In Mato Grosso, previous efforts related to VI time series analysis have focused on identifying the fate of recent forest clearings (Morton et al., 2006), mapping soybean cropland (Epiphanio et al., 2010), intensification of agricultural practices (Brown et al., 2007; Galford et al., 2008), and discrimination of Cerrado vegetation cover from natural or managed pastures (Silva et al., 2010).

The objective of this work was to evaluate a simple, semi‑automated methodology for mapping cropland areas in the state of Mato Grosso, Brazil.

 

Materials and Methods

The state of Mato Grosso is located in the Central‑West region of Brazil, with an area of 903 thousand km2 (18º to 8ºS and 62º to 50ºW). The state is known for its highly mechanized agriculture and is responsible for 27% of soybean and 46% of cotton planted areas in Brazil (Companhia Nacional de Abastecimento, 2011). In 2009, soybean accounted for 67.8% of all planted area in the state, followed by corn (19.3%), and cotton (4.1%) (Produção agrícola municipal, 2010). Cropland masks were estimated for the 141 municipalities of the state.

Time series of 16‑day composite Modis NDVI (normalized difference vegetation index) images with 250 m spatial resolution (Huete et al., 2002), downloaded from the USGS LP‑DAAC, were used for the classification. Overall, the procedure consisted of obtaining and organizing the images, applying a simple local minimum filter, performing a Fourier transform to obtain the amplitude images of the harmonic components, performing an unsupervised classification, and extracting crop areas.

Images from the Modis product MOD13Q1 version 5, which provides 16‑day composite VI data, were obtained for tiles h12v10, h13v10, h11v09, h12v09, and h13v09, from 2005–2009. The NDVI bands for each date and tile were extracted, mosaicked, and clipped to the extent of the state.

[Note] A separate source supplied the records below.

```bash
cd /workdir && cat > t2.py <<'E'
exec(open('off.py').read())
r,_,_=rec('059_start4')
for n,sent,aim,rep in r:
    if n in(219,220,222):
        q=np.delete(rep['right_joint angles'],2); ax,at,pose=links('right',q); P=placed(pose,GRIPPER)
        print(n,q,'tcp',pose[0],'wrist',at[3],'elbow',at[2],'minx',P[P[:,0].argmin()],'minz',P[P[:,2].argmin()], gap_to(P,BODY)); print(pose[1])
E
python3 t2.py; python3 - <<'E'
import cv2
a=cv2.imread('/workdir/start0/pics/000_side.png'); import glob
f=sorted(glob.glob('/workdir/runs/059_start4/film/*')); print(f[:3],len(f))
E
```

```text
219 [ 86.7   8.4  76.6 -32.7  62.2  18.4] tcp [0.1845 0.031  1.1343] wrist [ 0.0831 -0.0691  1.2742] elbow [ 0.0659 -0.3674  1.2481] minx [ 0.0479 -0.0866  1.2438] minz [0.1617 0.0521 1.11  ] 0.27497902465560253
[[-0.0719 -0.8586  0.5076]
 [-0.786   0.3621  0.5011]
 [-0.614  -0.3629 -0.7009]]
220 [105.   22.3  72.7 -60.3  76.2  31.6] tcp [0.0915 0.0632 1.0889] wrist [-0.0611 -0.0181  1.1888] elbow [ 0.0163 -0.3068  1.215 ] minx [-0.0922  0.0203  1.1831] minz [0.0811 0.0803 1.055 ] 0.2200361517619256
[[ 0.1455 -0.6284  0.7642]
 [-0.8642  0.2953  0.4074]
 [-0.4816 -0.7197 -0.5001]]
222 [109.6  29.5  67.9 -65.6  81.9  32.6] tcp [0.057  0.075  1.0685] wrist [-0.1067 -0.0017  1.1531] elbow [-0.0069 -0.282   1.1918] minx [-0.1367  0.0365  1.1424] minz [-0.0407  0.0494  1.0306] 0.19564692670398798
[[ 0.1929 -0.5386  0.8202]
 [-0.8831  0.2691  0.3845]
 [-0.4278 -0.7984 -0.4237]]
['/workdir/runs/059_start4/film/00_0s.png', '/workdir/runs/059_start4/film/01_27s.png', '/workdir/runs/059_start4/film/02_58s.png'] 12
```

The mosaics were then stacked according to the crop calendar, beginning July 12 of the previous year (day of the year, DOY, 193) to July 11 of the nominal crop year (DOY 192); for example, crop year 2006 extends from 7/12/2005 to 7/11/2006. This resulted in four multi‑temporal image stacks with 23 bands each, covering the 2006–2009 crop years.

Though the 16‑day composite Modis NDVI data are largely free from cloud contamination, some problems of this nature cannot be completely eliminated and appear as strong negative spikes in the NDVI time series. To mitigate these effects, a simple filtering method, similar to that of Wardlow et al. (2006), was applied, substituting all local minima in the time series with the closest value that occurred immediately before or after that observation.

All pixel‑level NDVI profiles from the multi‑temporal image stacks were analyzed using the Fourier transform, which converts a signal measured in the time domain to a signal in the frequency domain (Sakamoto et al., 2005). The Fourier transform decomposes a signal into an additive constant term (which is the mean value of the signal) and into a series of harmonic terms (cosine waves), each having a unique amplitude and phase value (Jakubauskas et al., 2002). The first harmonic of a Fourier transform is a sinusoid with one complete cycle over the length of the time series, whereas the second harmonic is a sinusoid with two complete cycles, and so on.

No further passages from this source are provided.